В кабинет вошли новые сотрудники — мужчина и женщина, облаченные в форму. Пока мужчина выкладывал из принесенного с собой чемоданчика непонятные для меня предметы, женщина вежливо попросила пройти в соседнюю комнату для личного досмотра. Провела его она быстро, профессионально, не поленившись прощупать даже косточки в снятом бюстгальтере, швы белья и одежды, а также, вытащив шнурки из кроссовок и вернув их после того, как проверила на прочность, изогнув бедняг во всех положениях, буквально вывернув наизнанку. Все это время я стояла голая, босыми ногами на холодном полу, и старалась отрешиться от неприятной процедуры, непроизвольно вздрагивая от уверенных рук, приподнимавших мои груди, руки на предмет осмотра подмышек или раздвигавших ягодицы. И пусть все походило на обычный медосмотр и проводила его женщина, но ощущения были просто ужасные по своей унизительности. Но я и это стойко вытерпела.
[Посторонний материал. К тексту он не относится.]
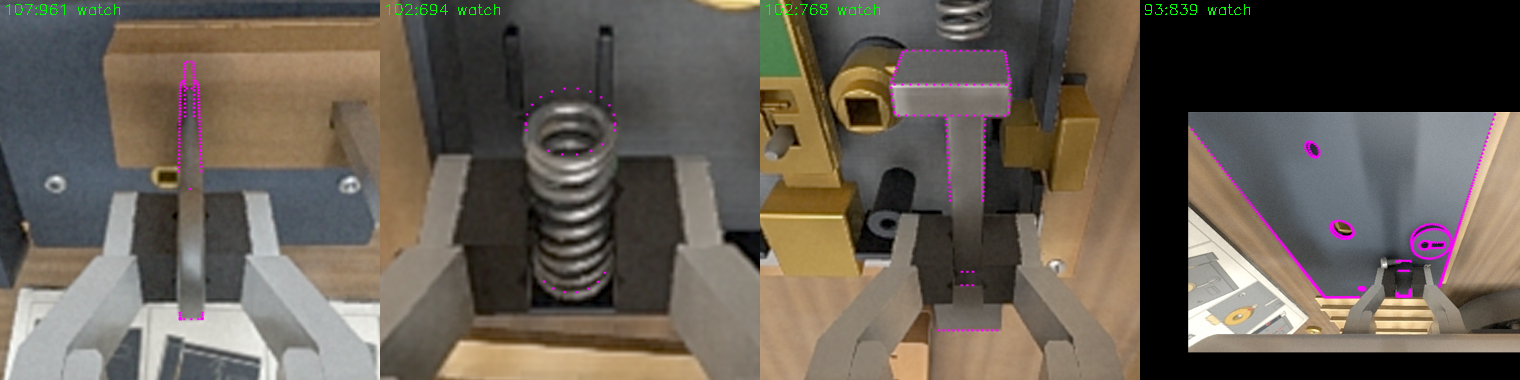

Подождав, когда я приведу себя в порядок, женщина провела меня обратно в кабинет и, доложив, что запрещенных предметов не обнаружено, получила из рук мужчины небольшую емкость, и вместе со мной прошла в туалет, где попросила пописать в эту посудину для анализа. Правда, посещение туалета меня только порадовало своей своевременностью, я давно хотела туда, по все более настойчивому требованию организма. Но происходившее совсем не нравилось и напрягало все больше своей уверенной методичностью. Эти люди знали, что делали и для чего, в отличие от меня, все больше приходившей в недоумение.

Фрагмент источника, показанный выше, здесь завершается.